In a darkened theater in Cambridge, Massachusetts I listened to the Lebanese artist Walid Raad tell a story where, in summary, a group of artists from the future send him messages of the names of various dead and lost artists.

(I am sorry that I don’t remember it as well as I should — I have decided not to let that stop me any longer.)

Raad first thinks he is crazy, that his mind is falling apart, but he eventually commits himself to writing the names streaming through his head in white vinyl letters on a white wall. Raad said: This is the only way an artist can come to understand things — shows them, and waits for people to tell him what it means.

People come to see this wall.

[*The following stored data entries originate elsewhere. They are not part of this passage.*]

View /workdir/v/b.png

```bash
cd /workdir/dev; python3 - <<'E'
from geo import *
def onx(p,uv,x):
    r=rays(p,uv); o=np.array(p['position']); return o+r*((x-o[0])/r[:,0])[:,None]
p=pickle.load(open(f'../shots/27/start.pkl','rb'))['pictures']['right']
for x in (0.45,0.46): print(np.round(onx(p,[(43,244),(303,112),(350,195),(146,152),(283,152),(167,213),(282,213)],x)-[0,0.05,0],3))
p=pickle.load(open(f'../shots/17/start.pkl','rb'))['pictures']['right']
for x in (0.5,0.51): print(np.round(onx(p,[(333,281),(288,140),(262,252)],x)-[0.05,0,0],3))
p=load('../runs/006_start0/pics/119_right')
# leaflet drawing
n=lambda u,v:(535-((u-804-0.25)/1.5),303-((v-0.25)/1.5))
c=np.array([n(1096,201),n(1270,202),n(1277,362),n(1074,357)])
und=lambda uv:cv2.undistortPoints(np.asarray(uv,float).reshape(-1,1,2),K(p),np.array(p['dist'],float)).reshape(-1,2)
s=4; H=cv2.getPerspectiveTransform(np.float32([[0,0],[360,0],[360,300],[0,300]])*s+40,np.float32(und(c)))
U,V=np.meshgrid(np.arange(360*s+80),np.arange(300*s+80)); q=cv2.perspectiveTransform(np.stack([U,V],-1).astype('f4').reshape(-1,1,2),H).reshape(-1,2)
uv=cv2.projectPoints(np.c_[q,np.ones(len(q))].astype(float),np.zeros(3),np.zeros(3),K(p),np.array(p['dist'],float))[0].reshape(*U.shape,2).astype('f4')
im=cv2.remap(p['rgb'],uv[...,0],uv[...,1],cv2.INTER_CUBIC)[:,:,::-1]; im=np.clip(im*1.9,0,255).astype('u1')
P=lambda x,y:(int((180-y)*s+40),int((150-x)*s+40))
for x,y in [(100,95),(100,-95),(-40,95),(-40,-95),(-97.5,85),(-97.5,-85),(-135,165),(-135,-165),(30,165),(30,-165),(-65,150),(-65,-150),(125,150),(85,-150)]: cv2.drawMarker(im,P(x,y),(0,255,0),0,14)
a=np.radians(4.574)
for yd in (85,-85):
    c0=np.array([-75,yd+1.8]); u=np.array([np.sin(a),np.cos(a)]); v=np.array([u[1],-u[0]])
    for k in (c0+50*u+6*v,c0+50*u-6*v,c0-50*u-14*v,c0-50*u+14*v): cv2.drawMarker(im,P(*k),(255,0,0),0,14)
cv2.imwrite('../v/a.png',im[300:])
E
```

No-one has any answers, except one cranky old journalist who says something like “You asshole, haven’t these people suffered enough? And him of all people.” The critic points at a name. “He does not deserve this!“ The man continues and tells Raad that these are artists of the past long forgotten for all the various reasons that have to do with class and religion and disability all those indexed reasons for why some people get written in and others do not. The critic takes a can of red spray paint and sprays the correct name on the wall, marking it like blood against a unnaturally sterile white surface.

At this moment, the voices cease. Raad knew that these artists from the future had got what they wanted. They made him do this the whole operation, the wall in the gallery, the misspelling so the critic would get angry and so that they could get this red. You see, they had lost the colour red in the future, lost access to it and they wanted it, desperately wanted it again.

I took two things from this story:

It is possible to spend your entire life searching for something that you miss.
That thing can be a color.

&

An artist shows things to others and waits for their responses
This is the only way an artist can come to understand the world.

I am thinking of making a painting and putting in a white space.

A white painting, maybe.

Milk paint is inexpensive and easy to make.

Martha Stewart tells me I will need:

a lemon, a quart skim milk, a sieve, a cheesecloth, dry color pigment or artists’ acrylic paint


She says to

1.     Mix the juice of a lemon with 1 quart of skim milk in a large bowl. Leave the mixture overnight at room temperature to induce curdling.

2.     Pour it through a sieve lined with cheesecloth to separate the solid curds from the liquid whey. Add 4 tablespoons of dry color pigment (available at art-supply stores) to the curd; be sure to wear a mask, and stir until the pigment is evenly dispersed.

I know from experience that this recipe is insufficient.
She has neglected to mention an important chemical — hydrated lime.

But I understand the aesthetic impulse: such simplicity is seductive, aspirational.

To think you could make full bodied-color from milk.

In practice, it produces a thin, sour and sickly whiteness.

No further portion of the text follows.